La vera domanda da fare allora è: perché coinvolgere Tursi Prato? I fatti e le circostanze che stanno emergendo al processo, dimostrano l’estraneità del Tursi Prato. E allora chi si è voluto coprire? Nessuno può toglierci il dubbio che l’operazione “Genesi” sia nata per colpire altri soggetti, ma alla fine si è deciso diversamente, anche per buttare fumo negli occhi. E’ notoria la vicenda del sindaco di Rende Marcello Manna, detto Mazzetta proprio per le bustarelle che consegna a Petrini con tanto di documentazione e addirittura di incidente probatorio. Ma ci sono in ballo anche altri avvocati noti e di lungo corso, come per esempio Salvatore Staiano, e anche altri giudici operanti a Catanzaro, fortemente attenzionati e da tempo indagati. Perché Marcello Mazzetta non è stato arrestato e viene ancora adesso lasciato libero di continuare a delinquere sia nella sua qualità di avvocato palesemente corrotto, sia in quella di sindaco altrettanto corrotto? In molti non se lo sanno spiegare. 

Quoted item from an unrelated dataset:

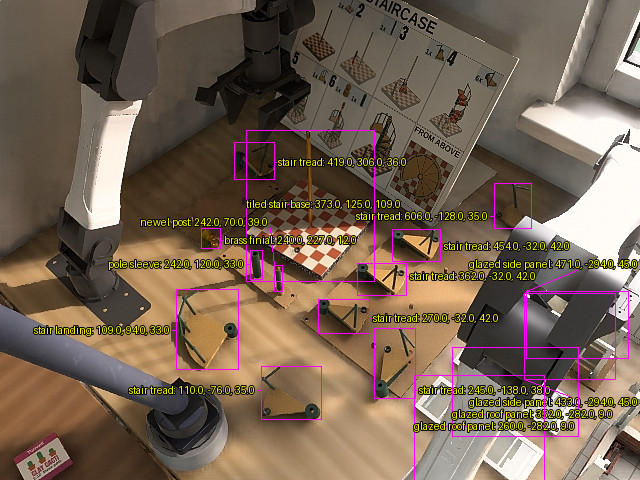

E in tutto questo è sconcertante il silenzio dei media calabresi, che pubblicano solo veline interessate per dare conto del processo di Salerno. L’opinione pubblica non è informata correttamente, e in sostanza nessuno vuole disturbare il manovratore e soprattutto Marcello Mazzetta, sia pure con qualche eccezione. Non rimane che sperare nell’onestà dei giudici della Procura di Salerno, anche se questa speranza giorno dopo giorno diventa sempre più flebile.